El centenario trajo también, inevitablemente, monumentos: uno en
Nápoles, otro en Asís, otro en Brieux (Francia). El de Nápoles, ideado por
el P. Ludovico de Casoria y ejecutado por Estanislao Lista, tiene una
historia de voluntad tenaz y sacrificios. El P. Ludovico, con visión
histórica superior a su instrucción, pero igual al genio de su caridad,
concibió no una estatua representativa sólo del Santo, sino un monumento
al Santo y a su obra social: la Tercera Orden. La Tercera Orden la vio él
encarnada en tres próceres: Dante, Giotto, Colón, apretados alrededor del
Santo, que los bendice. Comunicó al punto su idea al escultor amigo;
presentó después la fotografía del boceto a León XIII, que lo aprobó,
subscribiendo de su puño: Opus laudamus et commendamus. El dinero
para el monumento fue mendigado de puerta en puerta por tres Hermanos
Grises, enviados a toda la Italia meridional y Sicilia por el P. Ludovico, el
cual quiso asimismo colocar a su Santo y los genios enamorados de la
naturaleza y el arte en un lugar digno, de los más bellos del mundo,
Posillipo.
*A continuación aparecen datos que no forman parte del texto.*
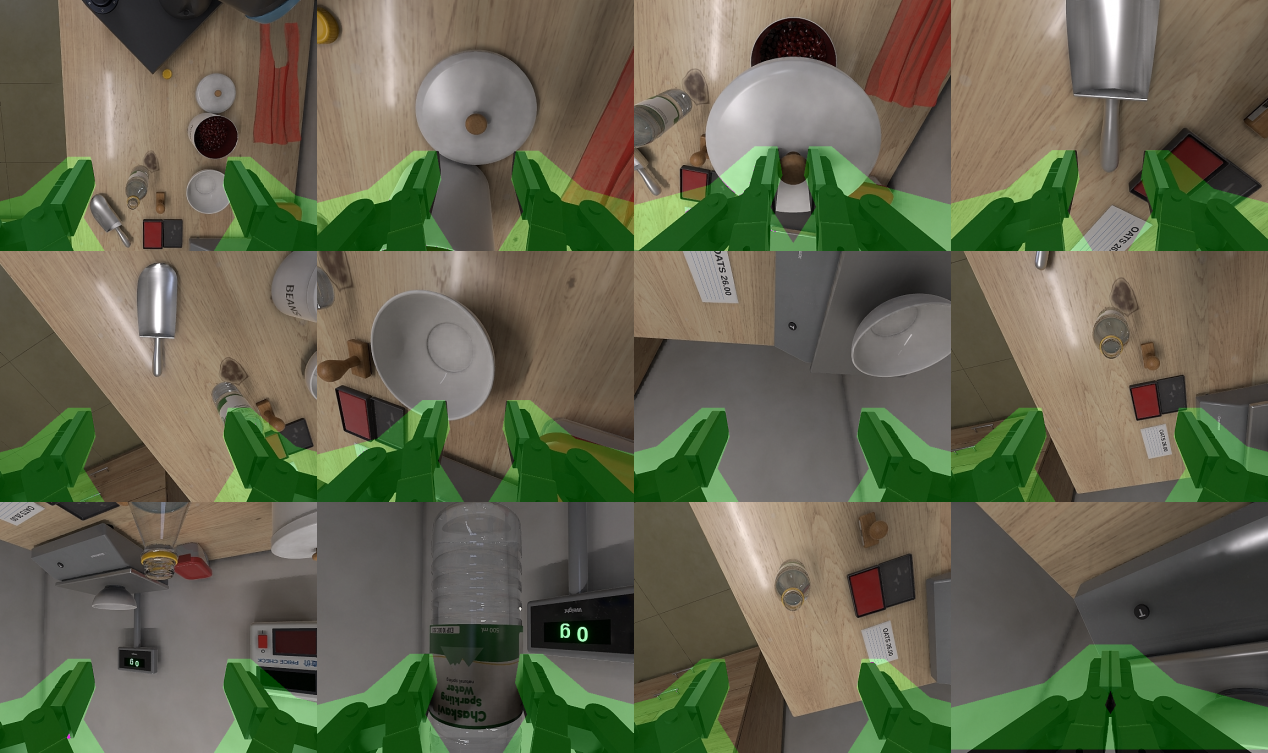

La inauguración, precedida de una comida a cinco mil pobres,
fue el 3 de octubre, una tarde paradisíaca, sobre el golfo encantado, entre
un ondeo de banderas de todas las naciones, y tuvo las inscripciones de
Vito Fornari, la música del maestro Parisi, el discurso oficial de
Capecelatro y un público numerosísimo, aristocrático, intelectual, en su
mayor parte profano, conforme al criterio del P. Ludovico, que, deseando
acercar a la Iglesia, por medio de San Francisco, a los incrédulos, había
recomendado que no se distribuyesen las tarjetas de invitación ni a
sacerdotes ni a gente pía. «Entiéndelo bien, decía a Capecelatro; sacerdotes
y personas piadosas no las quiero... Dalas a los que no creen. A éstos
quiero sobre todo». En verdad, sólo un corazón de pedernal podía negar a
Dios y su Iglesia en presencia de aquel mar, de aquel monumento y de
aquel franciscano auténtico, el P. Ludovico de Casoria.
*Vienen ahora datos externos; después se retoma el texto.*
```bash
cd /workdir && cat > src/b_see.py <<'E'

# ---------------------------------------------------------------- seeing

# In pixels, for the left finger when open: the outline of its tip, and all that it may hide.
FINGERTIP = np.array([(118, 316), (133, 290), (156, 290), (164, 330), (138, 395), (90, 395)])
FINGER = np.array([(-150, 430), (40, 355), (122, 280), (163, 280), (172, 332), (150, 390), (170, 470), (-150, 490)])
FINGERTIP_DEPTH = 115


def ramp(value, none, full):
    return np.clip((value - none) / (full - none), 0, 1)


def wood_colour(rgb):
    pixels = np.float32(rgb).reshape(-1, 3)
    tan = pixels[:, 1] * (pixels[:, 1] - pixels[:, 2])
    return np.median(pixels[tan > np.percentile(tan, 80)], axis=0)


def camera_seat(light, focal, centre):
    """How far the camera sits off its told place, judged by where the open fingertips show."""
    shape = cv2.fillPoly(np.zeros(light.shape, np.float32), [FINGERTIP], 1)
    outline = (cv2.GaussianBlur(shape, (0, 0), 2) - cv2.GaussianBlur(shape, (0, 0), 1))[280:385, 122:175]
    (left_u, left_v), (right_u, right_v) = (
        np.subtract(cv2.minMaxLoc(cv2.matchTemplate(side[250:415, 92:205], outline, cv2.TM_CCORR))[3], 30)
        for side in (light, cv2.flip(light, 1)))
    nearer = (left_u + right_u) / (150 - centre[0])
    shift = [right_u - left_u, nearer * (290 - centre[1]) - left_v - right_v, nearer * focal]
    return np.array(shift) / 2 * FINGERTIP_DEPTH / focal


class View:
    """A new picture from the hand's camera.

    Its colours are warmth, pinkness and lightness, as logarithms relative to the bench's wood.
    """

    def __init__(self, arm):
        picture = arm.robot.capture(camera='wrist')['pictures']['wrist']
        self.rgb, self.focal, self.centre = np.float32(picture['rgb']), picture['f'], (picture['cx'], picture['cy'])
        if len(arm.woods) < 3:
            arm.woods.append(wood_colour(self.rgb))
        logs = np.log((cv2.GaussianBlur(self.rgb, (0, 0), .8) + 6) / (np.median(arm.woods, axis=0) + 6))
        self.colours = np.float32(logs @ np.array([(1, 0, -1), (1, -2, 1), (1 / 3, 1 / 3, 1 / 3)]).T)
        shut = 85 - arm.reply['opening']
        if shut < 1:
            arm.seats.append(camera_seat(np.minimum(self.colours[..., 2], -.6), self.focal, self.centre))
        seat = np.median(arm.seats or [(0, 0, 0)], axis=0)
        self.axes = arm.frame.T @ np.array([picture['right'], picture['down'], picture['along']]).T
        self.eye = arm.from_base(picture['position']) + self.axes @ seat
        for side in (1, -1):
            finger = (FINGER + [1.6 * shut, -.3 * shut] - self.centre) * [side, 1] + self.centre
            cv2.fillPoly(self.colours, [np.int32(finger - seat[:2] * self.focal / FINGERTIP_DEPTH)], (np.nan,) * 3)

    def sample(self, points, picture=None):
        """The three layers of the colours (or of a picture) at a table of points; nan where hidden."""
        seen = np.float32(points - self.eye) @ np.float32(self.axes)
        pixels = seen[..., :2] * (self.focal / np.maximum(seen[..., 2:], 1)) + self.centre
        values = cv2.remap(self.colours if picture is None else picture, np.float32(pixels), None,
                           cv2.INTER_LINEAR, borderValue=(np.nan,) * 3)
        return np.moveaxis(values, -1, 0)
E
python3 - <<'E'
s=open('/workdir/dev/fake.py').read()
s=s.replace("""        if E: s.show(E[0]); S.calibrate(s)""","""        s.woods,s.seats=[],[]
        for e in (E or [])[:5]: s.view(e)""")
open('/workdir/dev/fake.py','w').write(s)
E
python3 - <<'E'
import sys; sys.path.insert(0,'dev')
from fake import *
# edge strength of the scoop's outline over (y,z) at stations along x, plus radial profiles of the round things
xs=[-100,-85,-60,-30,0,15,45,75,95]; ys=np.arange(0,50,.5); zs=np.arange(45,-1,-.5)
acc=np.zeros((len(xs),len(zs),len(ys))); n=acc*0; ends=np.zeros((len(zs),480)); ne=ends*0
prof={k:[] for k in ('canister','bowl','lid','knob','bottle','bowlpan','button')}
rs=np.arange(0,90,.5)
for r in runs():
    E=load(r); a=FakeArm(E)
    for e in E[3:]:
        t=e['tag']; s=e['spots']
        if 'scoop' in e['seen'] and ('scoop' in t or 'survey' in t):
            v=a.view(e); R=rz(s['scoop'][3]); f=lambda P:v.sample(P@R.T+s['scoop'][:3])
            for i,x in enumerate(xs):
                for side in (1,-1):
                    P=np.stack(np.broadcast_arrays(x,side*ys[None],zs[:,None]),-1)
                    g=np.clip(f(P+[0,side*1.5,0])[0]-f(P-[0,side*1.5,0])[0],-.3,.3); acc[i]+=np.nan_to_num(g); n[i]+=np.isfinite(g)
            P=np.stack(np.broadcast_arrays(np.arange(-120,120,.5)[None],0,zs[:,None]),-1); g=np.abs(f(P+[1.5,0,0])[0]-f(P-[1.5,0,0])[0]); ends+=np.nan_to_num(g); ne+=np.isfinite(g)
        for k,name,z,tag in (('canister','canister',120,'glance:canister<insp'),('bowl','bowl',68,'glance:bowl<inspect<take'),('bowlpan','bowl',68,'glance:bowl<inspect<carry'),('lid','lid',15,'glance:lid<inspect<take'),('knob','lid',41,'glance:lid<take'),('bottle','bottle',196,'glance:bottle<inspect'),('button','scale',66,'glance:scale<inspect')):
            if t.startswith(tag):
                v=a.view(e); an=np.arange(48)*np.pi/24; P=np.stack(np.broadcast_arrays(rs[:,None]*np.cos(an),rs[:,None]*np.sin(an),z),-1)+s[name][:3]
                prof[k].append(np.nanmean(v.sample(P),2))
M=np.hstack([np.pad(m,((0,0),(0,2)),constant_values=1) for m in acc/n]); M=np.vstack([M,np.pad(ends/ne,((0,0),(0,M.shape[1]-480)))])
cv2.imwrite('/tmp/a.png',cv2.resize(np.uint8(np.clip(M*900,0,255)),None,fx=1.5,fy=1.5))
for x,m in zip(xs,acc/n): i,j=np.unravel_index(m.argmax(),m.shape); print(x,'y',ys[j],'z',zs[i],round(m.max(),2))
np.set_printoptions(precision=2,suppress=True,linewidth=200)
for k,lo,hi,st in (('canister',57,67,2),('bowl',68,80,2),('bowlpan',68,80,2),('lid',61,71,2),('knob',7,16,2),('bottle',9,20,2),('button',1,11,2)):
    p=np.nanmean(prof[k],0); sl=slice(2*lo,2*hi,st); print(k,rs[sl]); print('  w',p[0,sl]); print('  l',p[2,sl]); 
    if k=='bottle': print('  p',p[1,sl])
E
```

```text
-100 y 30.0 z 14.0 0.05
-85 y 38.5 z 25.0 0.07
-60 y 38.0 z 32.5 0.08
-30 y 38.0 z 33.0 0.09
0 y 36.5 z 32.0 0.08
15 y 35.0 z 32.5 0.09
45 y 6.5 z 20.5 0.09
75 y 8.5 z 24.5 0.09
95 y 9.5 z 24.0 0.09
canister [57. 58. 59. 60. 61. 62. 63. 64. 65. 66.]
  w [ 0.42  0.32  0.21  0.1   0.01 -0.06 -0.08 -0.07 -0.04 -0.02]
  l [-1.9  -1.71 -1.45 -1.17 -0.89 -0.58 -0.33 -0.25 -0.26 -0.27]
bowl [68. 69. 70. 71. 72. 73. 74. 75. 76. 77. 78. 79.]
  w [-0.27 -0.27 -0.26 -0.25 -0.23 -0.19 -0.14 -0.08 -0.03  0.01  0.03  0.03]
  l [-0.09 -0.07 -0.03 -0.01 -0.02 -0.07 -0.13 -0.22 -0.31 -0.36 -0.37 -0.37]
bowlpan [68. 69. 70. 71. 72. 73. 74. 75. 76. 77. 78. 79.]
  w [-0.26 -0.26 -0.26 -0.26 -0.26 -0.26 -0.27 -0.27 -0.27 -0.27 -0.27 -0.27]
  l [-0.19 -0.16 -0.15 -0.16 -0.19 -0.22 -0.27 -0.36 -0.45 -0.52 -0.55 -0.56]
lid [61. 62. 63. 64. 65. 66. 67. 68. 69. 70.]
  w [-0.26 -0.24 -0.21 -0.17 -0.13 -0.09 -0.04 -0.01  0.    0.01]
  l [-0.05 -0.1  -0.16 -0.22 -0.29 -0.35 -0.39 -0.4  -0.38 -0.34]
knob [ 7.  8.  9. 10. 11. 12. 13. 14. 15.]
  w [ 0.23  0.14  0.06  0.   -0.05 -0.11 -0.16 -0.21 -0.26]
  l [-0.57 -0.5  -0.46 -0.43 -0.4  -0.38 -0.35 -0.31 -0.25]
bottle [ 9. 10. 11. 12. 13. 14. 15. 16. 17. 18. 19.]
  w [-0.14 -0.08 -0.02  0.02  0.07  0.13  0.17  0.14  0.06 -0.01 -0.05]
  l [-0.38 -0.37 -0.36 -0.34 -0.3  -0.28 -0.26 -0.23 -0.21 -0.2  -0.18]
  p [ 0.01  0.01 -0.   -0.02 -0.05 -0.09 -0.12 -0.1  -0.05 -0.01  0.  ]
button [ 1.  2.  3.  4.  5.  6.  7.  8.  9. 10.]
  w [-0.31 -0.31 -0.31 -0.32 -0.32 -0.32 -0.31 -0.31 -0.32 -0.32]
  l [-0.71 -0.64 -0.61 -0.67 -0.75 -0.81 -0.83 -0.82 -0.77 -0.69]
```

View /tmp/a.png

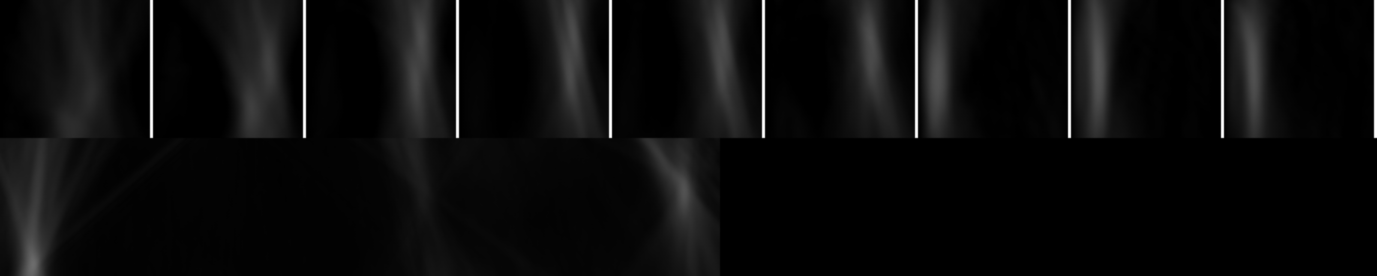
Al día siguiente, en Asís, se inauguraba en la plaza delante de la
catedral la estatua modelada por Juan Dupré, que contempló en Francisco
la humildad, la dulzura, el infinito dejamiento en Dios, y que en la
identificación con el Santo, necesaria para la elaboración artística,
confortó los últimos meses de su vida. El discurso inaugural de Augusto
Conti se inspira en la estatua «plasmada por quien estaba próximo a una
muerte santa y acabada por mano virginal», y, más que desarrollar temas
histórico-sociales, ilustra la santidad de Francisco. Así como el P.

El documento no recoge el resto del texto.